The input schema has 100% description coverage, so all parameters are documented in the schema itself. The description doesn't add any parameter-specific information beyond what's in the schema - it doesn't explain parameter interactions, provide usage examples, or clarify semantics. With complete schema coverage, the baseline score of 3 is appropriate as the description doesn't compensate but doesn't need to.

Input schemas describe structure but not intent. Descriptions should explain non-obvious parameter relationships and valid value ranges.

Purpose4/5

Does the description clearly state what the tool does and how it differs from similar tools?

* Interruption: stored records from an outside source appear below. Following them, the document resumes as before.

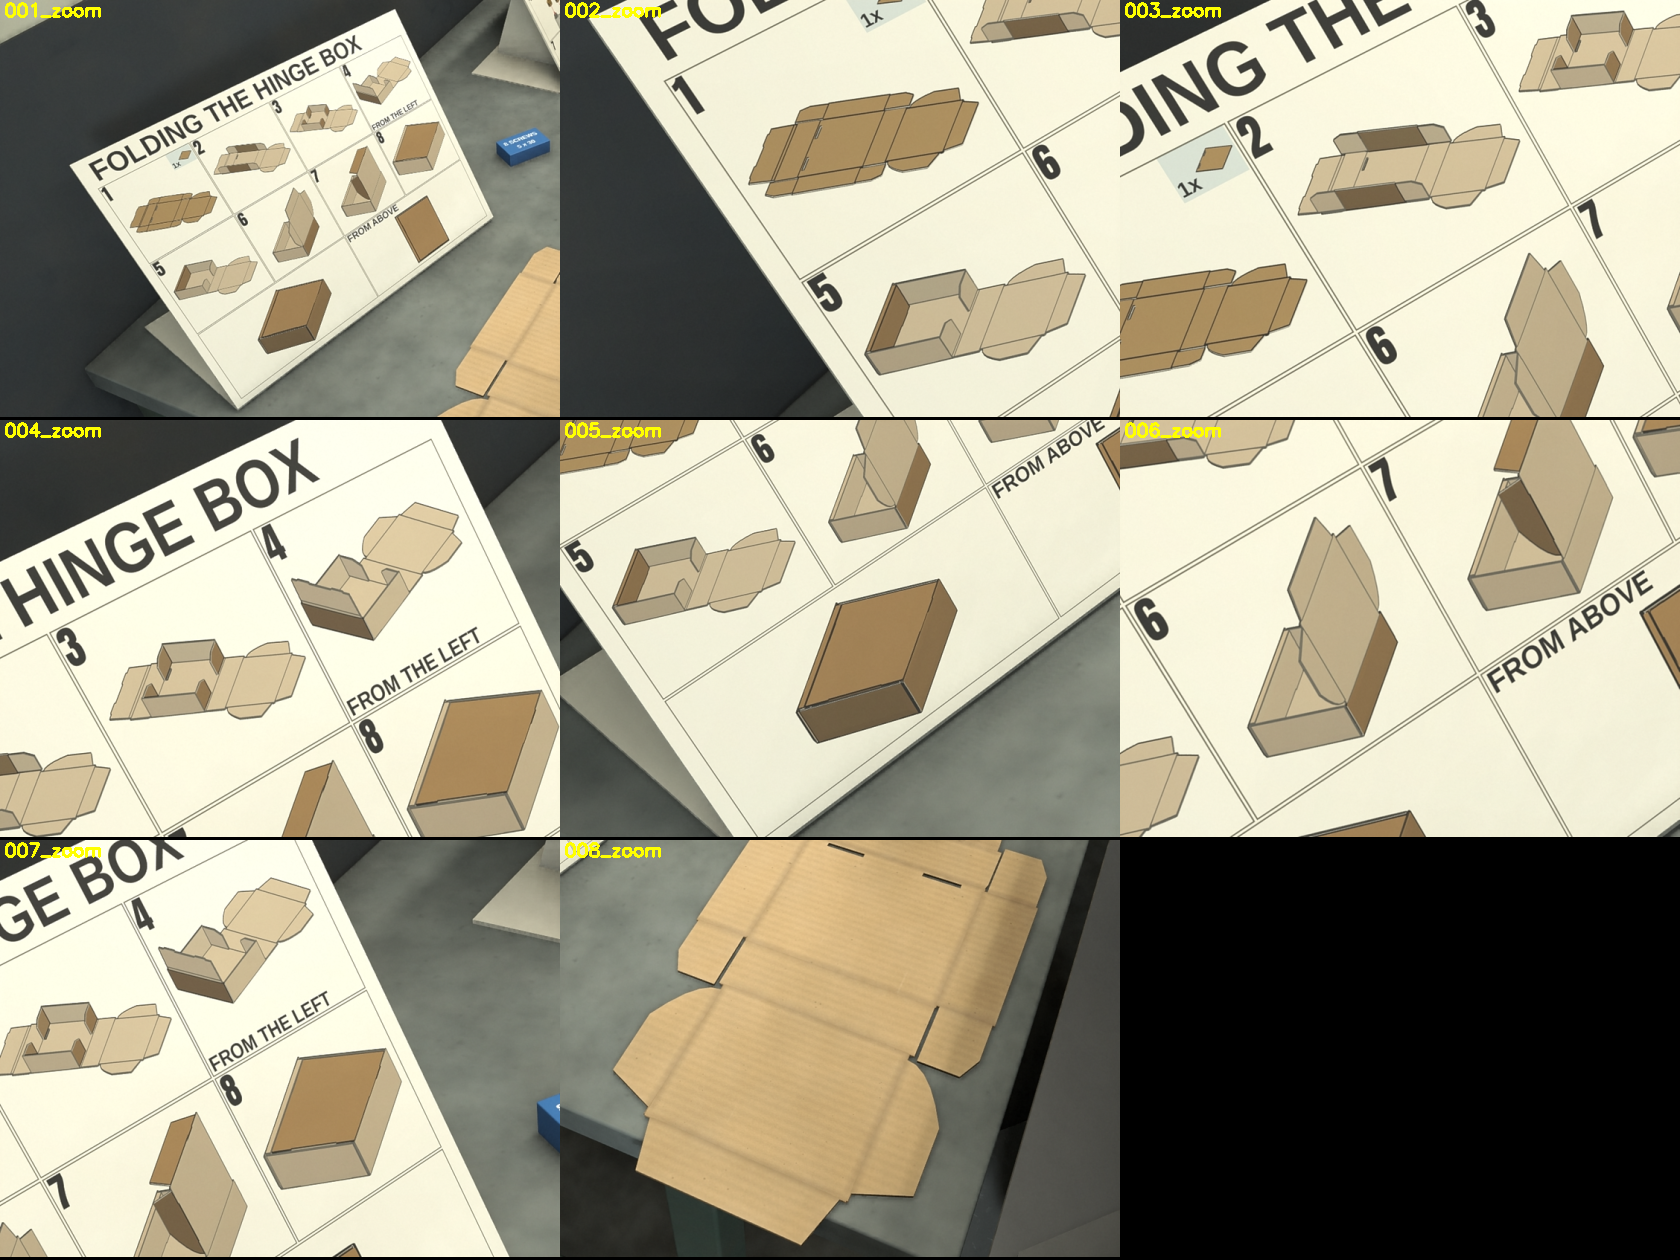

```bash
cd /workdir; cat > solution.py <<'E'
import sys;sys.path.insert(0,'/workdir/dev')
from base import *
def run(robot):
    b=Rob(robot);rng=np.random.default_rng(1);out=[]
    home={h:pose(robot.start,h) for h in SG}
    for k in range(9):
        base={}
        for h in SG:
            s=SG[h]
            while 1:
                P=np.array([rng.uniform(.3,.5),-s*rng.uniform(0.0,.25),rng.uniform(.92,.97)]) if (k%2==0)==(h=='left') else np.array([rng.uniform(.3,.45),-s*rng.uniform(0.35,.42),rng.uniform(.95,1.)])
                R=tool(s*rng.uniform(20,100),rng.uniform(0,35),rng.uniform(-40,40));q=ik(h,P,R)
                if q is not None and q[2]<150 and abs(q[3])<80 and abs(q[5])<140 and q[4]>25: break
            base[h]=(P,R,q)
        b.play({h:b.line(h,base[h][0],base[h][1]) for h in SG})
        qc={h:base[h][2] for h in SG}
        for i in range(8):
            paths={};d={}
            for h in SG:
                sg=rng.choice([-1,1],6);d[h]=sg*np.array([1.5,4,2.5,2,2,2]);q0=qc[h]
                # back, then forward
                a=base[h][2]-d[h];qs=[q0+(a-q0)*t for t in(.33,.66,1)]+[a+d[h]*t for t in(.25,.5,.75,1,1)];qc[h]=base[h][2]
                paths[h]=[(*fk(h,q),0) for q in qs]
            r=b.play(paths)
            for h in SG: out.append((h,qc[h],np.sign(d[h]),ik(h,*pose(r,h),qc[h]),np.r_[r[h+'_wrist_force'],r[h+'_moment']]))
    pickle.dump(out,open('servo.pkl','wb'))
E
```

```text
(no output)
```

The description clearly states the tool's purpose: 'List active alerts and conditions across all devices in NinjaOne' with specific verb ('List'), resource ('alerts and conditions'), and scope ('across all devices'). It distinguishes from some siblings like 'list_device_alerts' (device-specific) and 'list_alert_conditions' (conditions only), but doesn't explicitly differentiate from all similar tools like 'list_devices' or 'get_device_activities'.

Agents choose between tools based on descriptions. A clear purpose with a specific verb and resource helps agents select the right tool.

Usage Guidelines2/5

Does the description explain when to use this tool, when not to, or what alternatives exist?

The description provides no guidance on when to use this tool versus alternatives. It doesn't mention when to choose 'list_alerts' over 'list_device_alerts' (which appears device-specific) or 'list_alert_conditions' (which appears condition-focused), nor does it provide any context about prerequisites, timing considerations, or appropriate use cases.

Agents often have multiple tools that could apply. Explicit usage guidance like "use X instead of Y when Z" prevents misuse.